If I have more than a drawer's worth, I set up leigh dovetail jig to cut the pins (first) and then cut the tails on the bandsaw and clean up with a chisel. It helps me tremendously have at least one part done with a machine so that at least something is 90degrees. Bandsaw does that well even on handcut pins-it just removes one more chance for error. You could make a fairly simple homemade router jig to cut the straight pins-just some angled 'fingers' at the taper angle you want the pins, and some way for them to move in/out. Could also I guess cut them on a crosscut sled on the tablesaw, holding the pin board upright with the miter gauge at the angle you want the pins cut. Or just spend all the time it would take to make those jigs practicing with a handsaw.
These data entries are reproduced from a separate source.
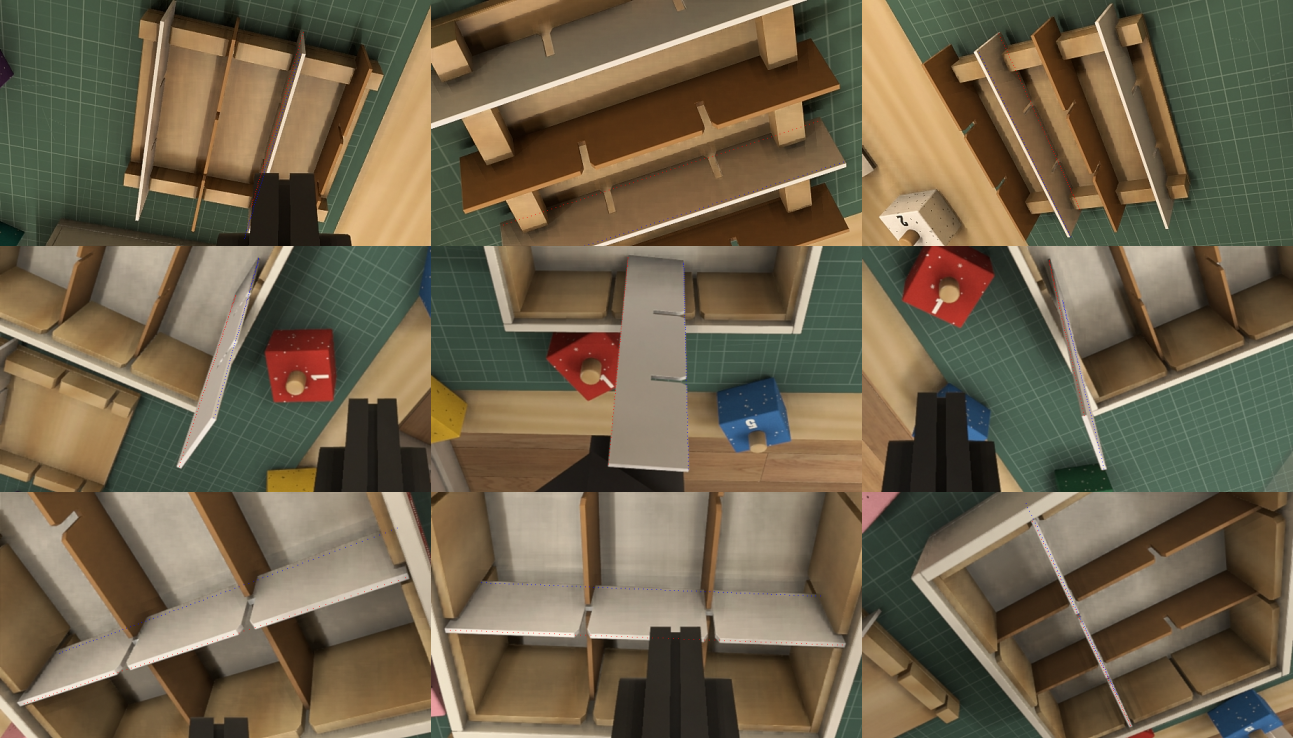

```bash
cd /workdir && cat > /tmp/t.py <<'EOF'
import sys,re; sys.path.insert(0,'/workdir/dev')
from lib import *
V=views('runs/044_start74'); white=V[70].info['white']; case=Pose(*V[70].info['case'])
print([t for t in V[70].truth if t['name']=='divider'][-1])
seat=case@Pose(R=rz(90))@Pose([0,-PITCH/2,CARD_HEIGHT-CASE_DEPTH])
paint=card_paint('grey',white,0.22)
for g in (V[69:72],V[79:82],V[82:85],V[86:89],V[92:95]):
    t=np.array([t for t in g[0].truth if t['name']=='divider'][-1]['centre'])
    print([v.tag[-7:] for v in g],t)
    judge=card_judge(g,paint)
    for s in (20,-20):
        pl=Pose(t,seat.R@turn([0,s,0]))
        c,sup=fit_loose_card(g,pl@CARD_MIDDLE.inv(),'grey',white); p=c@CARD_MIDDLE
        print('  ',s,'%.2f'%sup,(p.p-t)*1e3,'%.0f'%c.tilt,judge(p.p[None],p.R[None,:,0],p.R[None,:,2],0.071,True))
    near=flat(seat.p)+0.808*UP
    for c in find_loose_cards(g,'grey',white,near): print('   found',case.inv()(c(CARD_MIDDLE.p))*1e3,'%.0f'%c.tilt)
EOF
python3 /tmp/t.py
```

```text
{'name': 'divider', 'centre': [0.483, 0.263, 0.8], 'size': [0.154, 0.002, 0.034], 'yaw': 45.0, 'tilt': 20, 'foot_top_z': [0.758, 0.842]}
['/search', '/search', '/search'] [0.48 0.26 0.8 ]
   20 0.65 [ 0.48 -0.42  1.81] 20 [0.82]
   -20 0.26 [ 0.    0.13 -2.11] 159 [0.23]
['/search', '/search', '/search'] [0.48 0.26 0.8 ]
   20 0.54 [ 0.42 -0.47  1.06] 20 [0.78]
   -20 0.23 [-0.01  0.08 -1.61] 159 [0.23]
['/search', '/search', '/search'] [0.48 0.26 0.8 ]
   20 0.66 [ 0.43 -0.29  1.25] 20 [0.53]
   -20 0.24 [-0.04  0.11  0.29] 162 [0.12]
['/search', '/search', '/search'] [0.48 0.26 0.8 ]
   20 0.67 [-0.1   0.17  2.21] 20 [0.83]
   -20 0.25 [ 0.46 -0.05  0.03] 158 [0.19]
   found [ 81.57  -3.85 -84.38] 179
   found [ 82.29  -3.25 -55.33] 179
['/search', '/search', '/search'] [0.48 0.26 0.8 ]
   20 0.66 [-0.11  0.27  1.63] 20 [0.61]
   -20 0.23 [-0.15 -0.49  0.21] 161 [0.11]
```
There's a few maple species growing in Europe too. Field, Norway, and Sycamore maples (Acer campestre, A. platanoides, A. pseudoplatanus iirc), and those have curly grain sometimes too. Or maybe it was imported from North America. Certainly made by someone who had a good eye, that's for sure.

Leperflesh
May 17, 2007

Could be chestnut. There was tons of chestnut used in fine woodwork for centuries but we hardly ever see it available any more, because of the blight and mass death of the species.

Mr. Mambold
Feb 13, 2011

Aha. Nice post.



Kaiser Schnitzel posted:

Very cool old desk showed up in my shop this morning:


The desk surface slides out too, and the leather part raises up at an angle.

I think it was probably a cabinetmaker's own desk judging from the inlays and high quality of materials, possibly as a showpiece in his workshop. A local antiques guy thinks it is English, and he's probably right. Drawer sides and bottoms are all quartered oak which is very English, but the pigeonhole drawer fronts look like curly maple which is a little more American. The flush fit, campaign style hardware on the interior bottom drawers is very English however, I don't think I've ever seen anything like that on an American piece.



At first I thought this inlay was some curly southern yellow pine which would have been very cool and unusual, but looking closer at the grain I don't think it is SYP:

I have no idea what it actually is. Kind of looks like some curly ash maybe?

I'm VERY curious about how the cylinder top was made and how it works. It looks it is veneered on the inside too, but it's hard to tell. I'm just waxing and cleaning up the piece so I don't think I'll be able to take it apart and find out, but it works basically perfectly after 200 years.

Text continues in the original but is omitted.